= L. Glenn Perry =

Former Chief Accountant of the U.S. Securities and Exchange Commission

Lloyd Glenn Perry (October 28, 1944 – October 21, 1998) was the first Chief Accountant of the United States Securities and Exchange Commission. His appointment to this post by Ronald Reagan was announced on September 23, 1982, in the SEC News Digest.

He led numerous actions against publicly traded companies for false financial reporting and disclosure known as "cooking the books." Most notable of these was the action against California's Financial Corp. of America. After an investigation by Perry and the SEC, the company was forced to re-report second-quarter profits in 1984 to show a $107.5 million loss instead of a $31.1 million profit. This case is credited with being the first indication of the savings and loan crisis of the 1980s.

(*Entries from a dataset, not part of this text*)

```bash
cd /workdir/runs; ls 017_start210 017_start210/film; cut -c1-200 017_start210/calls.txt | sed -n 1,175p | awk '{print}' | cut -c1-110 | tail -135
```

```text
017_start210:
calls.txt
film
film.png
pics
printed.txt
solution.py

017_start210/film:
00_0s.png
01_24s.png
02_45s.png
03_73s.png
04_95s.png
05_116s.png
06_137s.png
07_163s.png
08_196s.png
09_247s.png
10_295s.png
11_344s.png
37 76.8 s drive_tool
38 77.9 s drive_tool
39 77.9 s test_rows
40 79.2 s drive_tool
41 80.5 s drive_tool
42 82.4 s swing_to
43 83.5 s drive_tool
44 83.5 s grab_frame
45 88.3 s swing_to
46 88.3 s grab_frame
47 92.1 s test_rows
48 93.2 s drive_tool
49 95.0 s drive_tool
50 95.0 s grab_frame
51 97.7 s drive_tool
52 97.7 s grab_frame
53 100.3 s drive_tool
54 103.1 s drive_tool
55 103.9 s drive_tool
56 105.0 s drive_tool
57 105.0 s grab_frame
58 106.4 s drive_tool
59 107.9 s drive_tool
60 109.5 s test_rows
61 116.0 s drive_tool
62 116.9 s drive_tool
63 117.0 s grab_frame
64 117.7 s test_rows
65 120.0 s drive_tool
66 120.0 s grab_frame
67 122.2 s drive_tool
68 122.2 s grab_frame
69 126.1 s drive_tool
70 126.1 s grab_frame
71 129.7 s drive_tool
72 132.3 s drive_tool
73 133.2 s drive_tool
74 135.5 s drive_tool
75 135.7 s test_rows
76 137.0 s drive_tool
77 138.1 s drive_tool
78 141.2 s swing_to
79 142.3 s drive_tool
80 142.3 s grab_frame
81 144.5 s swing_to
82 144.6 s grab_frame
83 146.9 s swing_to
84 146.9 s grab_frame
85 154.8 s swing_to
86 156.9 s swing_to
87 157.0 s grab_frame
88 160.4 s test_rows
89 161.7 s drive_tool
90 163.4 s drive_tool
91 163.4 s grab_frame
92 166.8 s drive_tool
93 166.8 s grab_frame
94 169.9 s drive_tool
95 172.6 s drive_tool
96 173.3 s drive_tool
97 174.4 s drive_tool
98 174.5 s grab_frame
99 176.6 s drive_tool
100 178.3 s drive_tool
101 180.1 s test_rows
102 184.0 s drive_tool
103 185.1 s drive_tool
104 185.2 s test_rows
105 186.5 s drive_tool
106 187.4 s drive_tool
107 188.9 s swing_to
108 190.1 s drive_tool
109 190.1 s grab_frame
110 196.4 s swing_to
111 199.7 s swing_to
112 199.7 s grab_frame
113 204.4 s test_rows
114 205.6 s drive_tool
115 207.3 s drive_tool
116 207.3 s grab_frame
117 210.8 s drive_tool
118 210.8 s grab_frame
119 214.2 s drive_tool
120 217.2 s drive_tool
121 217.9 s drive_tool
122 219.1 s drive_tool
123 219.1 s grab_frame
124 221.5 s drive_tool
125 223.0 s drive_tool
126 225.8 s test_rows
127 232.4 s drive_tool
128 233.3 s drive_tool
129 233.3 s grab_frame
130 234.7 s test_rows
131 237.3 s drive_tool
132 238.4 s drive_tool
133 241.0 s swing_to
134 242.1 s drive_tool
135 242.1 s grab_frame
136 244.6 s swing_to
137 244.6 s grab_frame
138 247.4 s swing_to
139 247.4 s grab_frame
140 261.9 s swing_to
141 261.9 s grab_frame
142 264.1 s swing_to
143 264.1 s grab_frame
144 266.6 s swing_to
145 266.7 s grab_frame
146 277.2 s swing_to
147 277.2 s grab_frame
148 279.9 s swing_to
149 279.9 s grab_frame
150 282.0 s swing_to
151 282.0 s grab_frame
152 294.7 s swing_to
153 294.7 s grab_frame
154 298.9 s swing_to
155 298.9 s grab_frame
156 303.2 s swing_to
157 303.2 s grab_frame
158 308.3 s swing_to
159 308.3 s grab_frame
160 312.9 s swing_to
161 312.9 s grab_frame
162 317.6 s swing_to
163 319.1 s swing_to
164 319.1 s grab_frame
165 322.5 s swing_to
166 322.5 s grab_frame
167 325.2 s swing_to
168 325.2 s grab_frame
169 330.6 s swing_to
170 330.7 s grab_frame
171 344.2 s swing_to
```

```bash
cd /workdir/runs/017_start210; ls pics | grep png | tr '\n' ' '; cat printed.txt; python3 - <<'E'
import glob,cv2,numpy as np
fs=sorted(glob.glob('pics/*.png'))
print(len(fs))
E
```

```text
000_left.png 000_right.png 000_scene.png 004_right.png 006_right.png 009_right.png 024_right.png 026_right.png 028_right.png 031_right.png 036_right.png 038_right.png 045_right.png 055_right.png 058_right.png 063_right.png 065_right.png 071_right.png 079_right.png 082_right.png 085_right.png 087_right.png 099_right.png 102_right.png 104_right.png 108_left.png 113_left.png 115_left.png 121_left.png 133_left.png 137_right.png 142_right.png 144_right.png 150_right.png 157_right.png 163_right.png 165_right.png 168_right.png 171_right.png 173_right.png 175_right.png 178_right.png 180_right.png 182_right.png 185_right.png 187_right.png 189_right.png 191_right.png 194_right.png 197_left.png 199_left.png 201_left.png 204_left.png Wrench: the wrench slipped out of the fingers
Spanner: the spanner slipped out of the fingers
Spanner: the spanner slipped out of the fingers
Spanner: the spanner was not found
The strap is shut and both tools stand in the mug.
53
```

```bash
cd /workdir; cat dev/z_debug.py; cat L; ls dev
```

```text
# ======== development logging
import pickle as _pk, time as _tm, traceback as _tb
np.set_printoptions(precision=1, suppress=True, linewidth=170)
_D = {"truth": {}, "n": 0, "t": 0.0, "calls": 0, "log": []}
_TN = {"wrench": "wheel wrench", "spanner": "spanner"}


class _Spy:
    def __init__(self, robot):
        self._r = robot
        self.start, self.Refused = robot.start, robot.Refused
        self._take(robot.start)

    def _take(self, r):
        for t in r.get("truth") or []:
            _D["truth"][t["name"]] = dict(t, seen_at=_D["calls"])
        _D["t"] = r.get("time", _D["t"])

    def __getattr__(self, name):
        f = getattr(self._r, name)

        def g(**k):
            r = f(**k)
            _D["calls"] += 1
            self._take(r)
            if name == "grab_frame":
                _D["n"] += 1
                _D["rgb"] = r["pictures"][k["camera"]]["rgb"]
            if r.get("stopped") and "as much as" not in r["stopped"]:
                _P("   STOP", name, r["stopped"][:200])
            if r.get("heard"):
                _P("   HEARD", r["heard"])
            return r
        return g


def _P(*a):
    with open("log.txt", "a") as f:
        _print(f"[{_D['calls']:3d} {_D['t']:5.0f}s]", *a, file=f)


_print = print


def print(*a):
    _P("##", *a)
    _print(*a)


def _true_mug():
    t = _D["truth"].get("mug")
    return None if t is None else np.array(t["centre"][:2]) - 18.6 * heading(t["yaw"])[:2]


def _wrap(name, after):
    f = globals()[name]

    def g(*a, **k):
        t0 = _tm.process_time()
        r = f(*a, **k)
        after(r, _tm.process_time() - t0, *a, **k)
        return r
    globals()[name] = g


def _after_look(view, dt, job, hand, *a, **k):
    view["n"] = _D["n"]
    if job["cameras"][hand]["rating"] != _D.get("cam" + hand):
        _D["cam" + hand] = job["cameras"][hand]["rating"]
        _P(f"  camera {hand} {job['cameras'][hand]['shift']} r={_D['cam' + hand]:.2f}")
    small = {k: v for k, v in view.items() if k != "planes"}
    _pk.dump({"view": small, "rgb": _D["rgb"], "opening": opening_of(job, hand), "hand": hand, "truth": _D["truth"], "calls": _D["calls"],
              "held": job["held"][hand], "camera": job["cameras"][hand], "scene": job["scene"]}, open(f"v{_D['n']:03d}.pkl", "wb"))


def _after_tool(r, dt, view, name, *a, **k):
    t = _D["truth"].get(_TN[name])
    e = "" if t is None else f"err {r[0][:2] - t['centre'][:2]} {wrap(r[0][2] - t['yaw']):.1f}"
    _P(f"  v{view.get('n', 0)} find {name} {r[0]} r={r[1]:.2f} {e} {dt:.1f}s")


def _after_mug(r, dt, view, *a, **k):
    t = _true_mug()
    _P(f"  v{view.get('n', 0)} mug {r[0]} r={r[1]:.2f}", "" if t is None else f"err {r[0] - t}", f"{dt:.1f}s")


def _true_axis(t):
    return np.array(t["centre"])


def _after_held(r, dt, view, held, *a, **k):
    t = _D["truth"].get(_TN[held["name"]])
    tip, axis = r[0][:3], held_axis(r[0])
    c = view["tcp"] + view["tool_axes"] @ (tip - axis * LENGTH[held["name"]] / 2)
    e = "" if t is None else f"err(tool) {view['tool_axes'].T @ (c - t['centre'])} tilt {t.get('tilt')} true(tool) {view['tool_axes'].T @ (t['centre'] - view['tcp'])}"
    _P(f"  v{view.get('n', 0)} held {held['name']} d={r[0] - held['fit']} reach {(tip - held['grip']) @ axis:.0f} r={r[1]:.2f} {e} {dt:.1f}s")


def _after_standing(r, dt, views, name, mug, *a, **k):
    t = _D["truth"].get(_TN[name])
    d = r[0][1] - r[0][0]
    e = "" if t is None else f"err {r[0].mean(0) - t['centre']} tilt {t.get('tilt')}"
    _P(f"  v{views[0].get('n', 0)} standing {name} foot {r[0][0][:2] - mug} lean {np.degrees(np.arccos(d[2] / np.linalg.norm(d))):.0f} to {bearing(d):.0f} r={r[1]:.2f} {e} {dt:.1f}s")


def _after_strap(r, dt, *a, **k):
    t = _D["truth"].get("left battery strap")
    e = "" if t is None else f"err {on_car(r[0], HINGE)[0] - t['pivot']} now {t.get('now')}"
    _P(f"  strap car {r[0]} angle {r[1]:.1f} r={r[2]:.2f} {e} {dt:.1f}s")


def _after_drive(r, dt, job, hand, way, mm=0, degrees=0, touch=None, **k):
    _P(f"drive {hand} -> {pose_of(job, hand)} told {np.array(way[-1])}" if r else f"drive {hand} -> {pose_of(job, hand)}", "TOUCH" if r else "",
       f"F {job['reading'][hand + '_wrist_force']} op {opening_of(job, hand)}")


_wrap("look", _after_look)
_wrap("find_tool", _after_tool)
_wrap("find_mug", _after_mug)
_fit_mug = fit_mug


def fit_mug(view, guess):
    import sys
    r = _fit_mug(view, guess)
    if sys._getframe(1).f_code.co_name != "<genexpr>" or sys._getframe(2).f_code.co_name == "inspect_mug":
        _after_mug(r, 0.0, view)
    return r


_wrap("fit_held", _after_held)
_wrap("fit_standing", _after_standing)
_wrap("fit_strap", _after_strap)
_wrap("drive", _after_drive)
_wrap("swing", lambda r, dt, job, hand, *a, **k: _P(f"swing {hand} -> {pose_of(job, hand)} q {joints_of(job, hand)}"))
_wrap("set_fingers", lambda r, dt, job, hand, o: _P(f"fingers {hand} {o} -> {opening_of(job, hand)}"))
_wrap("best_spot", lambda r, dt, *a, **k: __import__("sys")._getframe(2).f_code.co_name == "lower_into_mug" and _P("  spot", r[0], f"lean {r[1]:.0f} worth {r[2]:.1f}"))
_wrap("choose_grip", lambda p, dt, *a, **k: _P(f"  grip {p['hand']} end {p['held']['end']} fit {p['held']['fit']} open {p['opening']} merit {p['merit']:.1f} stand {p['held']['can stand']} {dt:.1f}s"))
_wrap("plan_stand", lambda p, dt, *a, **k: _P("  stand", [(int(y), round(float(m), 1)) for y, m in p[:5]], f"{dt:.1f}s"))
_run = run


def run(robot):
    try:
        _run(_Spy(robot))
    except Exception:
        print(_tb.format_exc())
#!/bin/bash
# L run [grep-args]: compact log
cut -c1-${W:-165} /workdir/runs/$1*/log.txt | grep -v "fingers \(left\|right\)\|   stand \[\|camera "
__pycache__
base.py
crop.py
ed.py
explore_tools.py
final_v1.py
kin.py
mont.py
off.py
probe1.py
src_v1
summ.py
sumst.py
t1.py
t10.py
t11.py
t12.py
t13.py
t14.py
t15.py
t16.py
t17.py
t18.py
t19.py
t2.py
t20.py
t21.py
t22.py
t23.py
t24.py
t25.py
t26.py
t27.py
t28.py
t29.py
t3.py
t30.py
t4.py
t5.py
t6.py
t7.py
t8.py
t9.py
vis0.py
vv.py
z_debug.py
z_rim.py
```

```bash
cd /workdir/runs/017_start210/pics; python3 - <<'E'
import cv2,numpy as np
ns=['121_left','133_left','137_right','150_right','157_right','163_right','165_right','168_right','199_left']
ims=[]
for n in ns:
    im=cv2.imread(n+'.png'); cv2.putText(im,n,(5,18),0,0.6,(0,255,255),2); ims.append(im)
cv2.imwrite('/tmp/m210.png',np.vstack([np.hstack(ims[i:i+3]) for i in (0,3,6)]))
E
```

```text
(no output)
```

He became a recognized expert in policing false financial disclosure and articles written by him such as "Policing Financial Disclosure Fraud: The SEC's Top Priority" are still referenced and used in college accounting text books such as "Accounting Theory" (ISBN 0471189081 LCC: HF5625) edited by Richard G. Schroeder and Myrtle W. Clark and published by John Wiley & Sons.

He was born on October 28, 1944, in Gatesville, North Carolina. He graduated from Churchland High School in Portsmouth, Virginia and was a star baseball player and track athlete. He graduated from Old Dominion College in 1967 and was a member of the Alpha Kappa Psi business fraternity.

He was Chairman of the Ethics Committee of the American Institute of Certified Public Accountants.

He was a senior partner of the accounting firm KPMG retiring as head of the Office of Ethics and Professional Practice. Upon being made a partner in 1976 at the age of 31, he was the youngest person to achieve that in the firm's history at that time.